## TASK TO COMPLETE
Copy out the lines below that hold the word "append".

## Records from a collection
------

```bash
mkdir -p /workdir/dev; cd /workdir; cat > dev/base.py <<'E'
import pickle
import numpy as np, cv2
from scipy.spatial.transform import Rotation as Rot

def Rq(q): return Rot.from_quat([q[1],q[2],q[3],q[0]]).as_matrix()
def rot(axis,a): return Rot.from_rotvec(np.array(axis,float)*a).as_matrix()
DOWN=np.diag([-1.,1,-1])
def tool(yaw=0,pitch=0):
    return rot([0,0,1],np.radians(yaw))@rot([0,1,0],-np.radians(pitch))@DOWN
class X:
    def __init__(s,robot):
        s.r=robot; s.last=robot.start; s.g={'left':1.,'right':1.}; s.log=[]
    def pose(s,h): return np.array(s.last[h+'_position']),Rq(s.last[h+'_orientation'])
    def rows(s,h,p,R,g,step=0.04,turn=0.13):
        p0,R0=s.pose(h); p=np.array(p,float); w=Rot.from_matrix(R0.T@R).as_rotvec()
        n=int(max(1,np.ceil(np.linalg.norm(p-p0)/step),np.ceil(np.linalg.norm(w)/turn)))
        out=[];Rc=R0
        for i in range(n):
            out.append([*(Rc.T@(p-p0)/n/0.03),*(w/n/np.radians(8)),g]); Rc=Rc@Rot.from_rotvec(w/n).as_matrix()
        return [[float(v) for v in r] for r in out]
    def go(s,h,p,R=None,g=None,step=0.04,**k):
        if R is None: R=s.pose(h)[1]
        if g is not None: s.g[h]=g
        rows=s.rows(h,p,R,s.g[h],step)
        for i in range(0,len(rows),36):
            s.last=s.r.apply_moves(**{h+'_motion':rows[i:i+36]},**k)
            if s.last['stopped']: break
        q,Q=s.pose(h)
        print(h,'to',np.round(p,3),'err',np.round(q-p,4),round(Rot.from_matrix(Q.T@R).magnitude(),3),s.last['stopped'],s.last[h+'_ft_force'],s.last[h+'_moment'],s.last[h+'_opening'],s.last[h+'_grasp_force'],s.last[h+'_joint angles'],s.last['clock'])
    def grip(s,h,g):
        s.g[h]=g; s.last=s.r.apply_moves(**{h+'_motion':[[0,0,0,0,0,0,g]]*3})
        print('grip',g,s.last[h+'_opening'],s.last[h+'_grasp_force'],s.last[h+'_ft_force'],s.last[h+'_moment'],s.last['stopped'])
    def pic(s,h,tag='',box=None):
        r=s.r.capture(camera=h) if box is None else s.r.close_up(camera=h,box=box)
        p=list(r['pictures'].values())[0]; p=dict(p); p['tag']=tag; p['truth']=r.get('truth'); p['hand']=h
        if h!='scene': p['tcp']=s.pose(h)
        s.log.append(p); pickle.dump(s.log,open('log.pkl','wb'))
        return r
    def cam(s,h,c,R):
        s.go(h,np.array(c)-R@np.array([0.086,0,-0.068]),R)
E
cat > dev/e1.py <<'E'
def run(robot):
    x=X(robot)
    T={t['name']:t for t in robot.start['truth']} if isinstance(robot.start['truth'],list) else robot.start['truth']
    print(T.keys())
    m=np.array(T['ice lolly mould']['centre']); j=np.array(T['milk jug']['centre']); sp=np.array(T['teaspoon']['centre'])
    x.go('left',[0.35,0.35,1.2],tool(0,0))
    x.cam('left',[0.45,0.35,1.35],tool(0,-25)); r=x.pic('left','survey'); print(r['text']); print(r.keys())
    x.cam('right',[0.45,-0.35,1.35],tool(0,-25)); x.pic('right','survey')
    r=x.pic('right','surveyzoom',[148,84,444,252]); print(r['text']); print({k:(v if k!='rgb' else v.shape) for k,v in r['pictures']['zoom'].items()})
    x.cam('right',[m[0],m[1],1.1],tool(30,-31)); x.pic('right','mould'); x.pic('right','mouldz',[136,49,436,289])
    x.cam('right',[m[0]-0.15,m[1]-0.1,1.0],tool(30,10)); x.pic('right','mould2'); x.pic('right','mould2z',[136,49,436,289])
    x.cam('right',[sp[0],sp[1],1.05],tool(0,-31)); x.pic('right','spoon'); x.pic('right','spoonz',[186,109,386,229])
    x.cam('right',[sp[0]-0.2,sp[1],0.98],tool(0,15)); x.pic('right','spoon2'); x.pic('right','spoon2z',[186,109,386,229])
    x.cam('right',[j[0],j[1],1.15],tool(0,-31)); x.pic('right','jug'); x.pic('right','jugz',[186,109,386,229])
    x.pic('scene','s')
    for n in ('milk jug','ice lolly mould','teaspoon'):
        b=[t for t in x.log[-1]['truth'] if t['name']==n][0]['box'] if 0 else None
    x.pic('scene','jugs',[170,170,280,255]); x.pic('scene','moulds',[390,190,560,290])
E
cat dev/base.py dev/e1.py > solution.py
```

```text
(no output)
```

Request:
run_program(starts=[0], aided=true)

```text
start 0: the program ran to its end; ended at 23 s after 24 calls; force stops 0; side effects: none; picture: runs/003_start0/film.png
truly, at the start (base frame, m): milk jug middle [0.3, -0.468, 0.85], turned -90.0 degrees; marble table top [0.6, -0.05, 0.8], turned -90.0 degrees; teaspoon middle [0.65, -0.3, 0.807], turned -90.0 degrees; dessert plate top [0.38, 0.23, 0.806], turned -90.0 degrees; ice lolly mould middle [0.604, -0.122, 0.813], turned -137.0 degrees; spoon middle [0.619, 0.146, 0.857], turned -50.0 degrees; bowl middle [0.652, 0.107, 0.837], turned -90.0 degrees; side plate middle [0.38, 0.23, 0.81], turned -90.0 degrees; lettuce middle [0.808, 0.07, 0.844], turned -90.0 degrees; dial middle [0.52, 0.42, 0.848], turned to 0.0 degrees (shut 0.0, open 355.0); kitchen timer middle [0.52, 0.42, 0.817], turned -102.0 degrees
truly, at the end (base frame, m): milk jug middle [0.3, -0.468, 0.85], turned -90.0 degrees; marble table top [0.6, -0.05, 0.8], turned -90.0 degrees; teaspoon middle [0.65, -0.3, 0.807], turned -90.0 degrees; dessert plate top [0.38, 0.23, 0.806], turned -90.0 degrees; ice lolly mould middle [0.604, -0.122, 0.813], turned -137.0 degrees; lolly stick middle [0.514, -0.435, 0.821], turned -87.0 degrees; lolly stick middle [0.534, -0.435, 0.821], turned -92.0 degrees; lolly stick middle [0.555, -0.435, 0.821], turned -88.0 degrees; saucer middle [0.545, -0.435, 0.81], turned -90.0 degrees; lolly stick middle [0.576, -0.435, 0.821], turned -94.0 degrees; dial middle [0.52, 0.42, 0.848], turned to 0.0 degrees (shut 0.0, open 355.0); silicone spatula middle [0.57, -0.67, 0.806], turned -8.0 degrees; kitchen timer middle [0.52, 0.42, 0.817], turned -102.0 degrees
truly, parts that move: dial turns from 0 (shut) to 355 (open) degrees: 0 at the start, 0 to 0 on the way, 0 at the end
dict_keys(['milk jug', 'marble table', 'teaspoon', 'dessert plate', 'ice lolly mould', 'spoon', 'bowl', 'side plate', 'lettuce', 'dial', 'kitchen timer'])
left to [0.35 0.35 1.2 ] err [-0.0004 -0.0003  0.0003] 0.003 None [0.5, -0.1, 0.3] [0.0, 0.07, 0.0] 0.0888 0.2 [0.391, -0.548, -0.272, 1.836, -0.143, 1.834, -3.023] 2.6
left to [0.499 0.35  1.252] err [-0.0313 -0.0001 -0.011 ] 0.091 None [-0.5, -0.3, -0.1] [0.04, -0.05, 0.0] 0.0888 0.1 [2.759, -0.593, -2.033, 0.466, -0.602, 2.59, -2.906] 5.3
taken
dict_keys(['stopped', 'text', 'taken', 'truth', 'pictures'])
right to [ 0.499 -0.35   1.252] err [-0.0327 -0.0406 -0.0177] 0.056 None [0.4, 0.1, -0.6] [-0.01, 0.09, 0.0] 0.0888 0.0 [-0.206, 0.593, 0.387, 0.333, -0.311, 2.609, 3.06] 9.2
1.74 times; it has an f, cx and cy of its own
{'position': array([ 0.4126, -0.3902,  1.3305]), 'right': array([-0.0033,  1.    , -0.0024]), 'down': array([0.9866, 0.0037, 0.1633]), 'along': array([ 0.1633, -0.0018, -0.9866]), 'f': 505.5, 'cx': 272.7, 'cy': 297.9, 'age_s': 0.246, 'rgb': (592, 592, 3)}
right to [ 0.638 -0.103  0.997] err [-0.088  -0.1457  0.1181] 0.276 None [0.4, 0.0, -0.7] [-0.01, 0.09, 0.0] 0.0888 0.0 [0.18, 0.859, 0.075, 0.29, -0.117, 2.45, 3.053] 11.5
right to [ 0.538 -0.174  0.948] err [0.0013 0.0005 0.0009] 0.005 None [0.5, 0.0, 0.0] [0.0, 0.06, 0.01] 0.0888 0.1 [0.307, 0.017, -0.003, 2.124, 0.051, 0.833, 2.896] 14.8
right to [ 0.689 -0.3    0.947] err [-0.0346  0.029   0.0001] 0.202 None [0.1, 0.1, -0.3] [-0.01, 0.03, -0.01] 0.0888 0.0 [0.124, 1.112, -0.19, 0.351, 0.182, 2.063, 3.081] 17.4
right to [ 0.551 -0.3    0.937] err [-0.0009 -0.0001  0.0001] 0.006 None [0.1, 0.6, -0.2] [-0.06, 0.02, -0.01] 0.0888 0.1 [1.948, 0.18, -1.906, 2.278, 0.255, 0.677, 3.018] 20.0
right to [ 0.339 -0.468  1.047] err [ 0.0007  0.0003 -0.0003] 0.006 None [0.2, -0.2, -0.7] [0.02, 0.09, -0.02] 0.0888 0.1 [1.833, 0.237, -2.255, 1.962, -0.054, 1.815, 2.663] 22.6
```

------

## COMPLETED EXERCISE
            out.append([*(Rc.T@(p-p0)/n/0.03),*(w/n/np.radians(8)),g]); Rc=Rc@Rot.from_rotvec(w/n).as_matrix()
        s.log.append(p); pickle.dump(s.log,open('log.pkl','wb'))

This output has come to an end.